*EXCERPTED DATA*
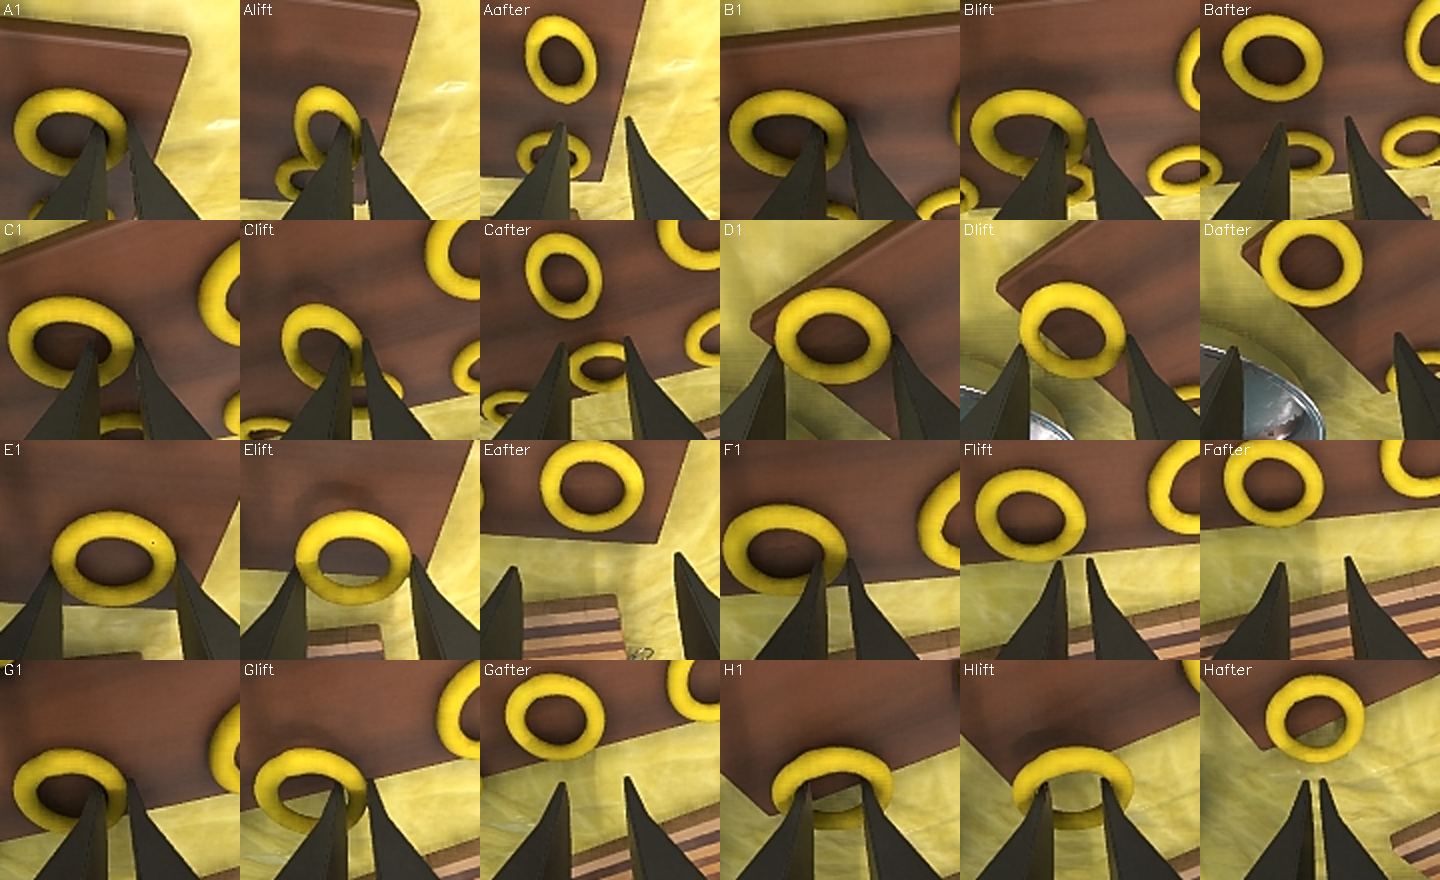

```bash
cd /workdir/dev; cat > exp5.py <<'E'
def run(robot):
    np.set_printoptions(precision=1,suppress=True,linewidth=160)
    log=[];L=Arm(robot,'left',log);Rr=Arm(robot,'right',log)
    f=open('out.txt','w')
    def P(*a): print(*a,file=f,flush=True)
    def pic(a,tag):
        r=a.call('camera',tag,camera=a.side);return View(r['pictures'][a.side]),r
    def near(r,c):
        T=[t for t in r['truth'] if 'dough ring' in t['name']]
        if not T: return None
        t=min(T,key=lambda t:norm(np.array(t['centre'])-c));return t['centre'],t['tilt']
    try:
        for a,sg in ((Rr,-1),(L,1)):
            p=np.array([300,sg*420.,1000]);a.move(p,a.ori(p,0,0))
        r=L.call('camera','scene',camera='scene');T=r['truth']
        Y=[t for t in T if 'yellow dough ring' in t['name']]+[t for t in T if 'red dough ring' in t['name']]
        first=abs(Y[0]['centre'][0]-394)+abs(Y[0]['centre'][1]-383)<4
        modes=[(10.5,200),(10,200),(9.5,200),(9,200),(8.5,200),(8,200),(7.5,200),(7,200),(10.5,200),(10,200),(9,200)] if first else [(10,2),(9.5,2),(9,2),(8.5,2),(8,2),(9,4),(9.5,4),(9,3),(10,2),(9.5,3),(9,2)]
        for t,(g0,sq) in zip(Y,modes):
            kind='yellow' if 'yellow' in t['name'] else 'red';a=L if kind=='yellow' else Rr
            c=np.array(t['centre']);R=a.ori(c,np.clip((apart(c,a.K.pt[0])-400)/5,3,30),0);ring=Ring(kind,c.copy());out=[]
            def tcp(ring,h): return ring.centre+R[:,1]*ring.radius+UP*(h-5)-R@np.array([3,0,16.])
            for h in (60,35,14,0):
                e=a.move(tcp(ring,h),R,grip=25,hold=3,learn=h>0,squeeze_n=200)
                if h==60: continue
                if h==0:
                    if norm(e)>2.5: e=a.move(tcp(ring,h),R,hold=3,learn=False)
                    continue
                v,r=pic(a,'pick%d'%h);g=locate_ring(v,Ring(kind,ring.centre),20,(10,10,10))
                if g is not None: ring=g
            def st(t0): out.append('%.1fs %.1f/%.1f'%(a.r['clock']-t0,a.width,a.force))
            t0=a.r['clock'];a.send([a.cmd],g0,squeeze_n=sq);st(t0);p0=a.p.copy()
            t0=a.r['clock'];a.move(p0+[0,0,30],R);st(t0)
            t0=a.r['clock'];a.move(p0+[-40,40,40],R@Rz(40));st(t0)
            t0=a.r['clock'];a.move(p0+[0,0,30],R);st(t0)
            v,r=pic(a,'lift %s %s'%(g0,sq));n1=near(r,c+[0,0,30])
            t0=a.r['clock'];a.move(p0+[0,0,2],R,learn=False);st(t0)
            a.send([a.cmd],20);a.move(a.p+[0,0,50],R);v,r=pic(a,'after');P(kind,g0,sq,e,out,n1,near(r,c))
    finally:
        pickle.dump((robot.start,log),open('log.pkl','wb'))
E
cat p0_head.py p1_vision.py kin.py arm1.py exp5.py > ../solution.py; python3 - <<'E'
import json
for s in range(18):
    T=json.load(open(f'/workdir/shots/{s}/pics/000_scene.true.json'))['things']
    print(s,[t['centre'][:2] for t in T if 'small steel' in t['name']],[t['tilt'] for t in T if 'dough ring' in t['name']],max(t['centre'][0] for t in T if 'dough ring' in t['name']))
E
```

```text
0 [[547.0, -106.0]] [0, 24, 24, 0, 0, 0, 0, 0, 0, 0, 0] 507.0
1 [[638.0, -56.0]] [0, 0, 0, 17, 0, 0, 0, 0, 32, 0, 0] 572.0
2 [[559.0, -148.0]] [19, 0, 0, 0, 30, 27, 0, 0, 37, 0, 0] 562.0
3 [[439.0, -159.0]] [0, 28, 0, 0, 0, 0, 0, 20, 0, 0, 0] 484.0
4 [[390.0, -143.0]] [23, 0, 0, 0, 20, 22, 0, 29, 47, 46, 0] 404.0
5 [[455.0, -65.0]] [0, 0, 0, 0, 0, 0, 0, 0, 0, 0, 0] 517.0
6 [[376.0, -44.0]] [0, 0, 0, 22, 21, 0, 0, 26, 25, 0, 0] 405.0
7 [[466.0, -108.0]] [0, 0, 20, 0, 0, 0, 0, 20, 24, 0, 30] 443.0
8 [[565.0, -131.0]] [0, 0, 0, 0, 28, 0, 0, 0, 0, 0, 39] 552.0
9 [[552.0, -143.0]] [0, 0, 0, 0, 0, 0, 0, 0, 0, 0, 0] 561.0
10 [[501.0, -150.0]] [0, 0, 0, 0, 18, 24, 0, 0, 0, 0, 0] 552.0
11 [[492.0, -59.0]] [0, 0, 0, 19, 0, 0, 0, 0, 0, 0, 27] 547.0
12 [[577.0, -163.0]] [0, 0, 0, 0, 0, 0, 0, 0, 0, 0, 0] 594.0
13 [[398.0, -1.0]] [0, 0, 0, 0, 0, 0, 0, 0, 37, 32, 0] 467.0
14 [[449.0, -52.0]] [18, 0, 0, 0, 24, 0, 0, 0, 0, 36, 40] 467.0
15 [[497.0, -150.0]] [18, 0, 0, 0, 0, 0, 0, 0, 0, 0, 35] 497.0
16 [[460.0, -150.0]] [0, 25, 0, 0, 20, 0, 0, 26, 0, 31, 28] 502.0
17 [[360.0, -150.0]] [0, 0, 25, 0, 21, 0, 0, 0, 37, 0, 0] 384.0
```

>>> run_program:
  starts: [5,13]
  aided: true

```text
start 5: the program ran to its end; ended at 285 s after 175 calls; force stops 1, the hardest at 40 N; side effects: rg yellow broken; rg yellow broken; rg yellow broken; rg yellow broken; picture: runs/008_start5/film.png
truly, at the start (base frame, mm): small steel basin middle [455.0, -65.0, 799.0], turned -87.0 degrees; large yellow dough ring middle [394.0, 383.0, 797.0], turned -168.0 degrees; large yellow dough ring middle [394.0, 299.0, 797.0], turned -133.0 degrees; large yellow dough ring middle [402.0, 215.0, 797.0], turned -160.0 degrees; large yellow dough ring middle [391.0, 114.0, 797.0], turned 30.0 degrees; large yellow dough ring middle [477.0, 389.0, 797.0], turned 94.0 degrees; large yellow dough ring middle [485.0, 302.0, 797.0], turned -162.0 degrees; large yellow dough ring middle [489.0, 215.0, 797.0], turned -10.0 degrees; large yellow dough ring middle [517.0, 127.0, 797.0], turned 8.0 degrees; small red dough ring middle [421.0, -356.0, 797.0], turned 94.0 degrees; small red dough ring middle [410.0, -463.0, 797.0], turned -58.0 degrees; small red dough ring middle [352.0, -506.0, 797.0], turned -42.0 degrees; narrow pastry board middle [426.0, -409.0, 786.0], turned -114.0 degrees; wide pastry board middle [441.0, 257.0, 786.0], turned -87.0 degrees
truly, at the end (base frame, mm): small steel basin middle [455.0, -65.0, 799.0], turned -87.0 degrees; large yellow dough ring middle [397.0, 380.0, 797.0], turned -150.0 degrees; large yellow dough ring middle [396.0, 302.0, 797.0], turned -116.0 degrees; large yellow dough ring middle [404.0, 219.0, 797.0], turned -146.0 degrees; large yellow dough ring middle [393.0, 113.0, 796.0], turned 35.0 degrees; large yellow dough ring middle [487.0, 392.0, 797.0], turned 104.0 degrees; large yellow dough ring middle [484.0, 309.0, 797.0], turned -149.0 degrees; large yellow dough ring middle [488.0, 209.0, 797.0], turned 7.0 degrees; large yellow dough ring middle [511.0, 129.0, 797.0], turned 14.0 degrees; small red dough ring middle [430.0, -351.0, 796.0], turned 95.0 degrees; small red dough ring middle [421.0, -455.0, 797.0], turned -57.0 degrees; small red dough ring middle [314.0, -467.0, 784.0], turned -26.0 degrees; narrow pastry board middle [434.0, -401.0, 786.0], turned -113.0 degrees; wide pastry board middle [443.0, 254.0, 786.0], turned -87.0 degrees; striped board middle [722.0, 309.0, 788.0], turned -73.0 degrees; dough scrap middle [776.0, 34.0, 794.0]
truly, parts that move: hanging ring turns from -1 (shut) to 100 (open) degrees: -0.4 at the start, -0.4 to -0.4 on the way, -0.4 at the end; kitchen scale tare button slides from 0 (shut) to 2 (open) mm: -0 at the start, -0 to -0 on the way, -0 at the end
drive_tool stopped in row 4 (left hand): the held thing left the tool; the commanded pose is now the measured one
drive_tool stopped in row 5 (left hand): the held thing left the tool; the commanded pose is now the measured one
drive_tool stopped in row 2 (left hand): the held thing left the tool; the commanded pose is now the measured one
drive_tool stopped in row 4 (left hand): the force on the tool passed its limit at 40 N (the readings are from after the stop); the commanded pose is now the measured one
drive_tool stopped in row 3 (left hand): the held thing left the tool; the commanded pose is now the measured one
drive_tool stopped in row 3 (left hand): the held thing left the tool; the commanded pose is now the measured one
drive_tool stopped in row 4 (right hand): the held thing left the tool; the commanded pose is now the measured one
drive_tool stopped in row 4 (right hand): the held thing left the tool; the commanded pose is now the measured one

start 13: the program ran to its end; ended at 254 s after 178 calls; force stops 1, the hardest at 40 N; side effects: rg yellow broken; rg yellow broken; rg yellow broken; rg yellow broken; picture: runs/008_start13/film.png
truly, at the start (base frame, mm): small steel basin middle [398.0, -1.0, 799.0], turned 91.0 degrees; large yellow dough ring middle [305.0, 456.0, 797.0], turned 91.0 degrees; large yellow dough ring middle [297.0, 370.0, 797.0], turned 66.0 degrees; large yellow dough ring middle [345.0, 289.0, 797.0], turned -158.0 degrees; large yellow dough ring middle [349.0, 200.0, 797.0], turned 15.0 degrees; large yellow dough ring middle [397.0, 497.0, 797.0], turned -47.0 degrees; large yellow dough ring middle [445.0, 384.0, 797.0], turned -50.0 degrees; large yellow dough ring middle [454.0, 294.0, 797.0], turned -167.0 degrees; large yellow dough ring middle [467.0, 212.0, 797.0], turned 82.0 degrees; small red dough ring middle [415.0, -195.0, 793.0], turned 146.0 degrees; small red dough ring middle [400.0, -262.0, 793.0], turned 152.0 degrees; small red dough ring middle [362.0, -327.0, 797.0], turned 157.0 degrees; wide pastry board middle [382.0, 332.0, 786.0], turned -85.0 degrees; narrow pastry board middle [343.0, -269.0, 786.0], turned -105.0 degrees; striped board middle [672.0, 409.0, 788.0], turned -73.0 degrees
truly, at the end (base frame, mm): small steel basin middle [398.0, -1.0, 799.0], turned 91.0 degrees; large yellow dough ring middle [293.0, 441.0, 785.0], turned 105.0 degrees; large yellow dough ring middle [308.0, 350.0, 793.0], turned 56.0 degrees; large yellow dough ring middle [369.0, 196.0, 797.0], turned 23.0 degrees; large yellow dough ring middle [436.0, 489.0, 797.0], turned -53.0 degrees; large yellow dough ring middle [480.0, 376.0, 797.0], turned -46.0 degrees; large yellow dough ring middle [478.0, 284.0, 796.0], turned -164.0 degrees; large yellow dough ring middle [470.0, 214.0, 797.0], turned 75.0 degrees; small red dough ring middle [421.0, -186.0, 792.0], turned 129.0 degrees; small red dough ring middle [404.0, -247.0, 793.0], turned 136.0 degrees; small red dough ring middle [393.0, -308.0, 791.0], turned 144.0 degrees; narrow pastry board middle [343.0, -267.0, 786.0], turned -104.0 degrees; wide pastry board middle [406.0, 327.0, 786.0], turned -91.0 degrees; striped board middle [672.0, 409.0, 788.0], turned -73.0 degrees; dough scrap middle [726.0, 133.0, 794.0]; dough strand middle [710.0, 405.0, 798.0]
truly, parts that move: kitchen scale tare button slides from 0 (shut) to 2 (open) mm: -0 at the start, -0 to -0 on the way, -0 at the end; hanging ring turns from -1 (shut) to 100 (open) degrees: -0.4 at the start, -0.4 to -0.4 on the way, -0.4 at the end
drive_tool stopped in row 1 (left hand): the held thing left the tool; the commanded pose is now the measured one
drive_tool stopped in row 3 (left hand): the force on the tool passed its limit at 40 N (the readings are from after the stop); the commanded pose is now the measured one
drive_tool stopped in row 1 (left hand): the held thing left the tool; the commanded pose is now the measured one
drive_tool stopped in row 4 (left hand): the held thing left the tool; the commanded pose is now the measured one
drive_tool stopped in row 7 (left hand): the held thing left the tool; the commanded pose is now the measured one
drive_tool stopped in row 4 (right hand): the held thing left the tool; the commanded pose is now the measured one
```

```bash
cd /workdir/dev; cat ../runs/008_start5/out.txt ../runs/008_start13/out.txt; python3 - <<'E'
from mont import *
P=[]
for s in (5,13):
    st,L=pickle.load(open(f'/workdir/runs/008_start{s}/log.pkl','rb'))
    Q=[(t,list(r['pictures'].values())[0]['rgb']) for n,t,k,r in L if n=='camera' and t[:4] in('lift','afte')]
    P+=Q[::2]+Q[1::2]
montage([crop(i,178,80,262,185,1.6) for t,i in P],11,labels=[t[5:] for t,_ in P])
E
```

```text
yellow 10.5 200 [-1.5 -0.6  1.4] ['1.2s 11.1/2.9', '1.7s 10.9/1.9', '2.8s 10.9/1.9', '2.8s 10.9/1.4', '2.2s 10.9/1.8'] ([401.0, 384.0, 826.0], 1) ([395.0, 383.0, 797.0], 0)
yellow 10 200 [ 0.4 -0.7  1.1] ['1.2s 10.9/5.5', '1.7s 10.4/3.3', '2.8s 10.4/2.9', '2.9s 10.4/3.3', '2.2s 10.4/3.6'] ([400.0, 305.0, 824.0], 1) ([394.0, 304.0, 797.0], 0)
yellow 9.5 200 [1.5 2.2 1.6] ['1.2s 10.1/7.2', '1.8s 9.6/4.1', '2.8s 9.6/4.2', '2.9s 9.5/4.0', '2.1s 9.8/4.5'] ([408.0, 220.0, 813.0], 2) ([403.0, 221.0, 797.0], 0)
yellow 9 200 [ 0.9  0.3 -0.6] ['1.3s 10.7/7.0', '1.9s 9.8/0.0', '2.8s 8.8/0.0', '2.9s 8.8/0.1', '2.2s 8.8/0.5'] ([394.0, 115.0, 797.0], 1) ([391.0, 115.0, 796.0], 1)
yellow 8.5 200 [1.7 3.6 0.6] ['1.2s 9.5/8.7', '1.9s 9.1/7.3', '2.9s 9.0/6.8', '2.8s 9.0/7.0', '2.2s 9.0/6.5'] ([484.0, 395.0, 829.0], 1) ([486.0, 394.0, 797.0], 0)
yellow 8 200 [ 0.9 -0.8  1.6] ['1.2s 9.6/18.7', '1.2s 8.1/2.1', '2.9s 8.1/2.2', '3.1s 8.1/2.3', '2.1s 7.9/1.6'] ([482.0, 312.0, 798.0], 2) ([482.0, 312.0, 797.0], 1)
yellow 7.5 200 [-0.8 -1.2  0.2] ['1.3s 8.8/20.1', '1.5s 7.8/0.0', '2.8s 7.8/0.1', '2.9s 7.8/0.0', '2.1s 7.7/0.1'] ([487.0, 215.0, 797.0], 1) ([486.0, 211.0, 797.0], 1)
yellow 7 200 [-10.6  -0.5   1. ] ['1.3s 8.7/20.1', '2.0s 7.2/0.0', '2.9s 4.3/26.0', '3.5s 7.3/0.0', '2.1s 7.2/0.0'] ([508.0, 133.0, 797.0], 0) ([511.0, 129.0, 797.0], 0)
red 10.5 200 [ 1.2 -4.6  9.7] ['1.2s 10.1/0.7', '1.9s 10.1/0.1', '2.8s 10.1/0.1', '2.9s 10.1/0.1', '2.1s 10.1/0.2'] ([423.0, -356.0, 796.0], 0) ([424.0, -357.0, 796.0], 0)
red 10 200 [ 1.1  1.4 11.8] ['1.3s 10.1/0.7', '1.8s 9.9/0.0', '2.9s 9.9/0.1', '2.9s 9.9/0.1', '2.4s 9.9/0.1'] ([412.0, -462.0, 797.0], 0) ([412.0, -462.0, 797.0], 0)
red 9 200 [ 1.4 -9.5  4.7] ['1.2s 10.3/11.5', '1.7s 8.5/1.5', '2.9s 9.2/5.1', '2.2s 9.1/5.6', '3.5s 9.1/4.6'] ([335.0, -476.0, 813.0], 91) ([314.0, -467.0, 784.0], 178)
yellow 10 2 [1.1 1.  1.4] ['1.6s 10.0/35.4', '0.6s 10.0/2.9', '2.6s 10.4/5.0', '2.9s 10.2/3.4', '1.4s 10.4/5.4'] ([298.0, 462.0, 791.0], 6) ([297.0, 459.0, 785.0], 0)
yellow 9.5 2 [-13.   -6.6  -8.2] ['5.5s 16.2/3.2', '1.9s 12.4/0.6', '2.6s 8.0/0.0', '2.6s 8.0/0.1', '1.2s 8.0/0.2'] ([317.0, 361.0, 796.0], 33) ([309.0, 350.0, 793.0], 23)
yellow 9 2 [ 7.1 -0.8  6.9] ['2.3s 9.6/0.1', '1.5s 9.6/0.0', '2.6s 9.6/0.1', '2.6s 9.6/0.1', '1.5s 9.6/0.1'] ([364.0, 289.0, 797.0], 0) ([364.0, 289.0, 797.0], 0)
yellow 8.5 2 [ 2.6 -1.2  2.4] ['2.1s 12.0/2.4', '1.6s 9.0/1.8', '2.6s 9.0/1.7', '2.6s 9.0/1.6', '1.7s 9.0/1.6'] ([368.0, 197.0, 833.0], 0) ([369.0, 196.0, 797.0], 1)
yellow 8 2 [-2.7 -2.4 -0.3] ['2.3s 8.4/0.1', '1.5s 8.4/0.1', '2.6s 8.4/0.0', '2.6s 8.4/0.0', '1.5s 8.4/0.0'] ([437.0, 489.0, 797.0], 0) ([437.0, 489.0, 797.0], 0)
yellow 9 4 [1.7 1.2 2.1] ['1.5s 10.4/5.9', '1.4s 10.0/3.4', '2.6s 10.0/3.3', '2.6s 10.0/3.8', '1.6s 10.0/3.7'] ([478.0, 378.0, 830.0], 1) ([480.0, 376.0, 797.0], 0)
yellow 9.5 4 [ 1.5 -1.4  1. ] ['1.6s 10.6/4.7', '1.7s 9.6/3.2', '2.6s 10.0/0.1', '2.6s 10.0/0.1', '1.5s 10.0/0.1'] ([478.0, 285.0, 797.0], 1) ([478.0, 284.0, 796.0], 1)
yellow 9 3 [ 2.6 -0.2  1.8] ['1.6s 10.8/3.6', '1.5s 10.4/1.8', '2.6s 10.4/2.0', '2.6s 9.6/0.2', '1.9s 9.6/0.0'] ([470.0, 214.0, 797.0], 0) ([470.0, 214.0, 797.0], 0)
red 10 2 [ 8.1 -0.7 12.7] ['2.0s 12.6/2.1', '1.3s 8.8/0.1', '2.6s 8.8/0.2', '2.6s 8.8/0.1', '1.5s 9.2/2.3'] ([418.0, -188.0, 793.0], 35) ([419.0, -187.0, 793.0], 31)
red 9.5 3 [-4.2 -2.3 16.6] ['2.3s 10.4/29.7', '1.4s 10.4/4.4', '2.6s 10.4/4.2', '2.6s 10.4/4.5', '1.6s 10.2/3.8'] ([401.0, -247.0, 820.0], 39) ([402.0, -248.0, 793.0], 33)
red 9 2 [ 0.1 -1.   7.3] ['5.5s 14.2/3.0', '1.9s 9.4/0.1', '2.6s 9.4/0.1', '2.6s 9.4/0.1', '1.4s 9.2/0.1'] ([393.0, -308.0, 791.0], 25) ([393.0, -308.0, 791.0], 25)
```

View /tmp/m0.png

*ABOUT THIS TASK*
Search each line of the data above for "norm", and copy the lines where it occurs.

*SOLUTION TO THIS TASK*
        t=min(T,key=lambda t:norm(np.array(t['centre'])-c));return t['centre'],t['tilt']
                    if norm(e)>2.5: e=a.move(tcp(ring,h),R,hold=3,learn=False)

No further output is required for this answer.